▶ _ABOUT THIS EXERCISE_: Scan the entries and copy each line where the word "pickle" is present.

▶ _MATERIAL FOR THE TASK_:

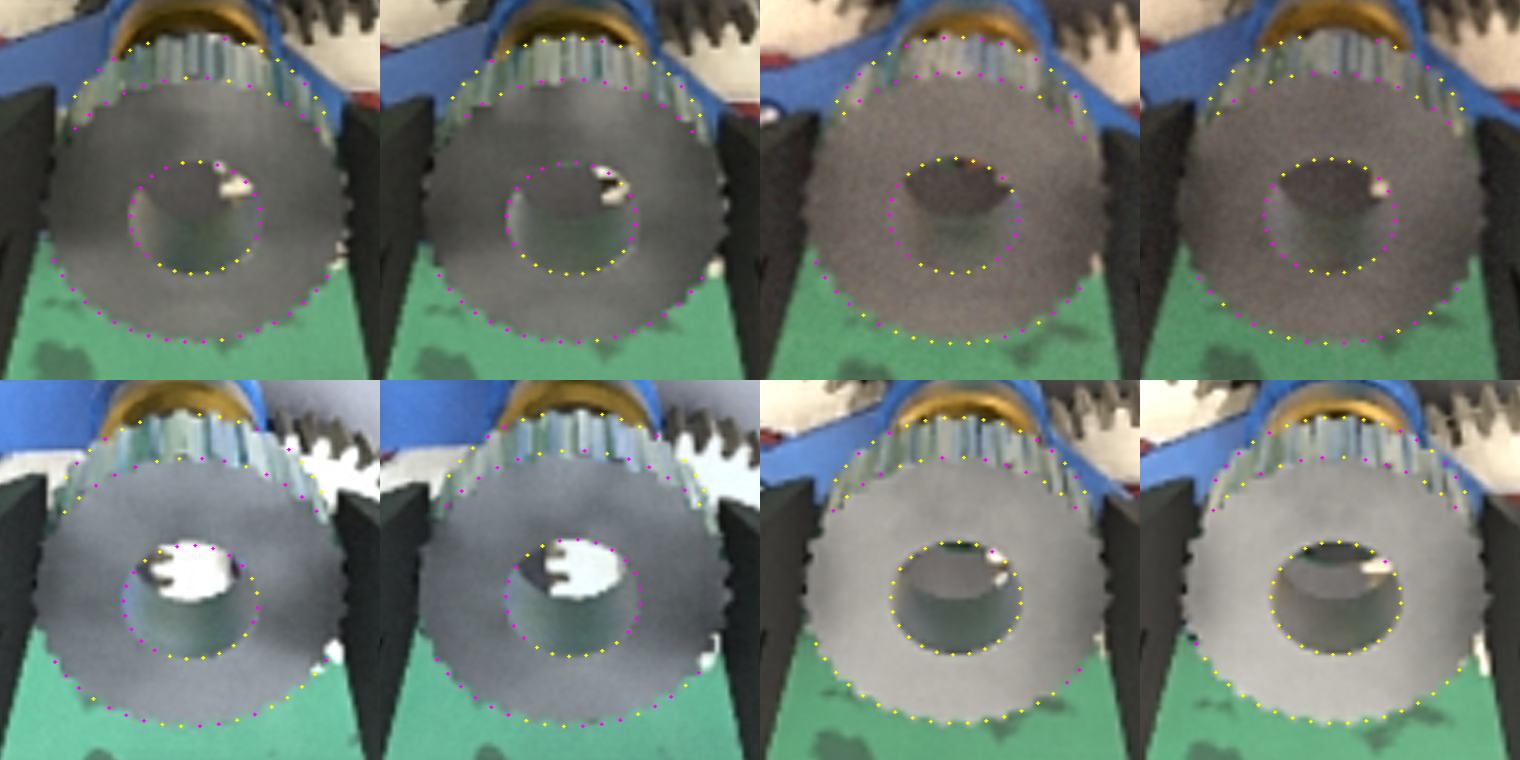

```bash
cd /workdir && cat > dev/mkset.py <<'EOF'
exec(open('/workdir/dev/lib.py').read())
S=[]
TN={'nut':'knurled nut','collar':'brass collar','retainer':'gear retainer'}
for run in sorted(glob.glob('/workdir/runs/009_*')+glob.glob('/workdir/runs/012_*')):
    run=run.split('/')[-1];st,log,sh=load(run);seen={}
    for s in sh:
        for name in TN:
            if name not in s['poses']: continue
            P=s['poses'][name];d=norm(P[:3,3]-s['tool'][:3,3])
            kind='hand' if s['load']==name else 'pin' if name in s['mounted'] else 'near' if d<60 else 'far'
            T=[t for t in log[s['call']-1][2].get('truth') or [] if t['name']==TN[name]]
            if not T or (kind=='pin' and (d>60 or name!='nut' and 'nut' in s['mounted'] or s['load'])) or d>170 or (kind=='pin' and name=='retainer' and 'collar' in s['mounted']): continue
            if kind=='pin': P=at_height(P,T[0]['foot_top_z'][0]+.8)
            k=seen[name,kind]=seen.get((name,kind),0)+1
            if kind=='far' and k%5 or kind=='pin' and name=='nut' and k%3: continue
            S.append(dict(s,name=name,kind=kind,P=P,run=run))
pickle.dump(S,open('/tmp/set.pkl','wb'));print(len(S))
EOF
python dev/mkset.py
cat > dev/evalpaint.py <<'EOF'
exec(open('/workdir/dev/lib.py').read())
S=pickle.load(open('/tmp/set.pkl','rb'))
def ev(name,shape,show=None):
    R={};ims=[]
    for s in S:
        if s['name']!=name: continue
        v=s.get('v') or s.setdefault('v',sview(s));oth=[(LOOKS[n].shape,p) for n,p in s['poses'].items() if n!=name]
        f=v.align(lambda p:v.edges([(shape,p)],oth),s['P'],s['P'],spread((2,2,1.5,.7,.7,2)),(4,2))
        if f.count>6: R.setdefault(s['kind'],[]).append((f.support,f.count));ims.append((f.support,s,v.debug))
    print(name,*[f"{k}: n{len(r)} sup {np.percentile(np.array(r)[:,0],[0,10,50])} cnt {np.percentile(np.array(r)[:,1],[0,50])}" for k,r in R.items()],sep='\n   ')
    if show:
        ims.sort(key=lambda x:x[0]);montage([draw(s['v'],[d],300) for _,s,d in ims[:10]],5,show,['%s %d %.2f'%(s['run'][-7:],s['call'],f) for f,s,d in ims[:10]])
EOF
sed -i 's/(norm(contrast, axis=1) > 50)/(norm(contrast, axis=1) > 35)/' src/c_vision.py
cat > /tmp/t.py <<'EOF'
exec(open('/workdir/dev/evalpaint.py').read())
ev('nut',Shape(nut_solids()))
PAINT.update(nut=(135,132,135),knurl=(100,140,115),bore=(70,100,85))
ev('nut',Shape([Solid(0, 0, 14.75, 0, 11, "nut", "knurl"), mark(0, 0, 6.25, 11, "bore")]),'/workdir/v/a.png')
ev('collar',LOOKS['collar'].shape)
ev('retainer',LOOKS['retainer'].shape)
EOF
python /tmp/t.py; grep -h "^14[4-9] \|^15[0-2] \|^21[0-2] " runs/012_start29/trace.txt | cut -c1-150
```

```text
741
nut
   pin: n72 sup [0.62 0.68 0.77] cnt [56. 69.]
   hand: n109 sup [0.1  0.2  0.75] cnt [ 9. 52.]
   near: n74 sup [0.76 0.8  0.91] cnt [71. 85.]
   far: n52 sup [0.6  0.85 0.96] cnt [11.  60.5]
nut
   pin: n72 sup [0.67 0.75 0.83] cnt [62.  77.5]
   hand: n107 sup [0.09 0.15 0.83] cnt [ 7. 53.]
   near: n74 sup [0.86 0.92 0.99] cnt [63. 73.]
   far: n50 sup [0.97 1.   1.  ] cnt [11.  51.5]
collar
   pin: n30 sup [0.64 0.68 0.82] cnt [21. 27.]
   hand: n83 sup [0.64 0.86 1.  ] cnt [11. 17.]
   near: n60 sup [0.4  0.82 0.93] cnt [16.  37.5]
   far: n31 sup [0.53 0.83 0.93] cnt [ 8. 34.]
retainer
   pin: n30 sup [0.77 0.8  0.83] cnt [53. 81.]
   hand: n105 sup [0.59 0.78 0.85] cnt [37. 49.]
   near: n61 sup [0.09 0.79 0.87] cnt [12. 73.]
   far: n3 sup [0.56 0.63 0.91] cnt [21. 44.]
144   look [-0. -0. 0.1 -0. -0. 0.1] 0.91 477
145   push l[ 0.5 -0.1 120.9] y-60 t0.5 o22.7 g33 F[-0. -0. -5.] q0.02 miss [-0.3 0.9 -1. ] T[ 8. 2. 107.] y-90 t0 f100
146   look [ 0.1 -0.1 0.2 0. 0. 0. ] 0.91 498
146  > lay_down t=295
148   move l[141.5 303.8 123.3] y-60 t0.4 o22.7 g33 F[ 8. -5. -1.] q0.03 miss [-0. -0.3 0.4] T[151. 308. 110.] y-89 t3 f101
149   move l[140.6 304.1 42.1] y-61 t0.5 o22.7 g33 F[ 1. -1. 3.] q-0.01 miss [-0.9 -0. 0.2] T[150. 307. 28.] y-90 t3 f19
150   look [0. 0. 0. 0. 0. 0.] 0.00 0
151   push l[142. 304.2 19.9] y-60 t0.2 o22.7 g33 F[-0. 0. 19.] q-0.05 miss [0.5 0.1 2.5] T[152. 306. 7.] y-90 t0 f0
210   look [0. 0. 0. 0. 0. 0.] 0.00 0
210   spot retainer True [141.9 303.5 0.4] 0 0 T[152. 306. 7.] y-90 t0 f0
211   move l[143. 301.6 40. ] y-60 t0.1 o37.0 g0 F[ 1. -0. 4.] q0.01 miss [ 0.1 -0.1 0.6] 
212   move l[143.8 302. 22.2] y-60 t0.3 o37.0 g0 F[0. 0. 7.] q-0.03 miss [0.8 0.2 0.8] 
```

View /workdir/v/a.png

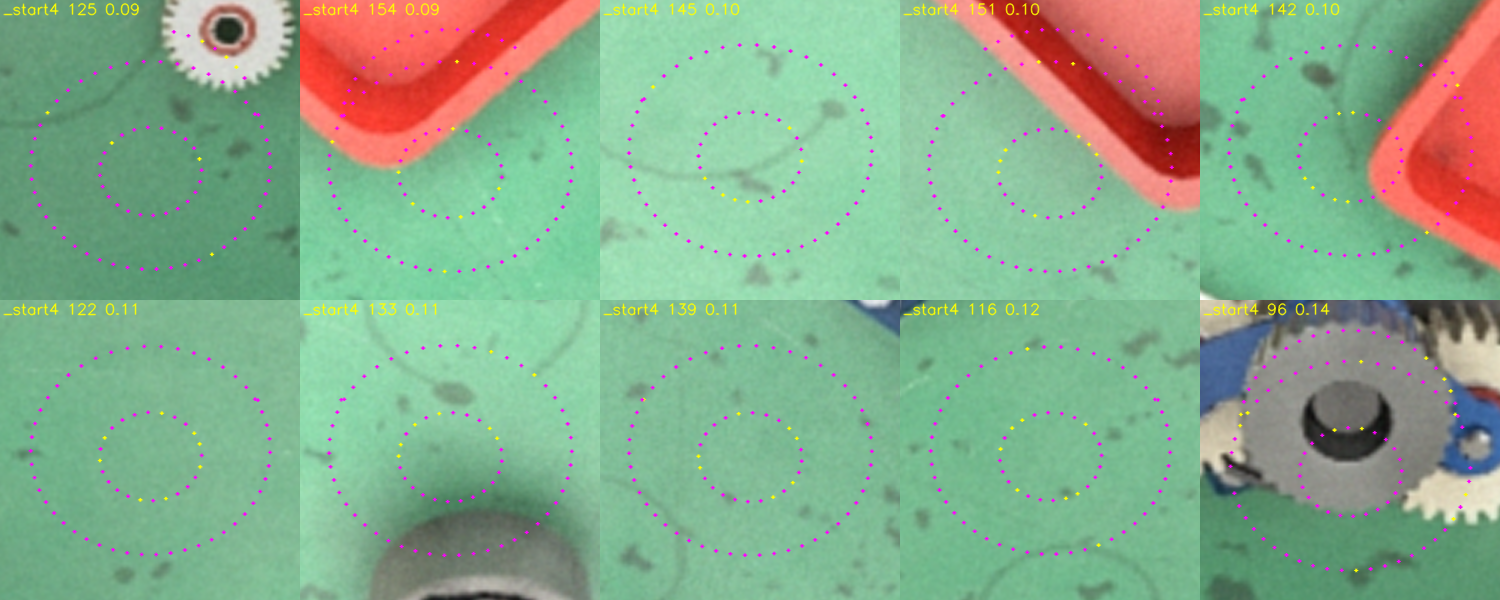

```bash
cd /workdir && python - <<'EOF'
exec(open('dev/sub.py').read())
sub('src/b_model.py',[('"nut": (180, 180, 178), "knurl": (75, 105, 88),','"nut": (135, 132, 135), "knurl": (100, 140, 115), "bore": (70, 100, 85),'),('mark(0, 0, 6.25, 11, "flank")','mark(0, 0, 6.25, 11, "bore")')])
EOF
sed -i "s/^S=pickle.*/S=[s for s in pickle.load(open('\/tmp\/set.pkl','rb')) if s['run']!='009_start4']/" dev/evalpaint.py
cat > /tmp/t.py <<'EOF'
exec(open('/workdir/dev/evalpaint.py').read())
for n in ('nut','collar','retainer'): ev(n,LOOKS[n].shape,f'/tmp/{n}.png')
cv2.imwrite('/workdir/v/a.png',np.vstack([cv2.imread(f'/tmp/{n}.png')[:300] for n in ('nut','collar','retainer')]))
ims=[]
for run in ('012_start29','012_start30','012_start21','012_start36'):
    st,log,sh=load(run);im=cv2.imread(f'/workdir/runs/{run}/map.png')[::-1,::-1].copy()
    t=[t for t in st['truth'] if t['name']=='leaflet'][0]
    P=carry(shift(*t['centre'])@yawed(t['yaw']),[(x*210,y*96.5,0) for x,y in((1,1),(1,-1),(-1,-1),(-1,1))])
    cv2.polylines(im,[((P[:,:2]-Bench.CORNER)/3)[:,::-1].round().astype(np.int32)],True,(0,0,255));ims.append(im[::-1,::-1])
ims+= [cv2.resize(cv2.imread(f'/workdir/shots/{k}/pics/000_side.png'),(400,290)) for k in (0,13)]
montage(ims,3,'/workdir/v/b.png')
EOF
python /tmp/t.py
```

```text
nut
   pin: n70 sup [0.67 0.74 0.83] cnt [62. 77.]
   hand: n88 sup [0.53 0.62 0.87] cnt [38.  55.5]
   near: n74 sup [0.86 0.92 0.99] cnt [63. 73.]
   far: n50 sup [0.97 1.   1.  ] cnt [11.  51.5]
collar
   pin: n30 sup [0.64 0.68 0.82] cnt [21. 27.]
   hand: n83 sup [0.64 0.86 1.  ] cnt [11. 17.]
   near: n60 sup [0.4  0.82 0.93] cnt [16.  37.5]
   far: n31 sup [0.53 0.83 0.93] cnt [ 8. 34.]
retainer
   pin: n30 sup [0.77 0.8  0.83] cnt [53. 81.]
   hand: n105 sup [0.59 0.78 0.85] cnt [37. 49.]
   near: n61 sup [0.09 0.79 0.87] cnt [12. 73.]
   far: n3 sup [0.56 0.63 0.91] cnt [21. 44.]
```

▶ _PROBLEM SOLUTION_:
pickle.dump(S,open('/tmp/set.pkl','wb'));print(len(S))
S=pickle.load(open('/tmp/set.pkl','rb'))
sed -i "s/^S=pickle.*/S=[s for s in pickle.load(open('\/tmp\/set.pkl','rb')) if s['run']!='009_start4']/" dev/evalpaint.py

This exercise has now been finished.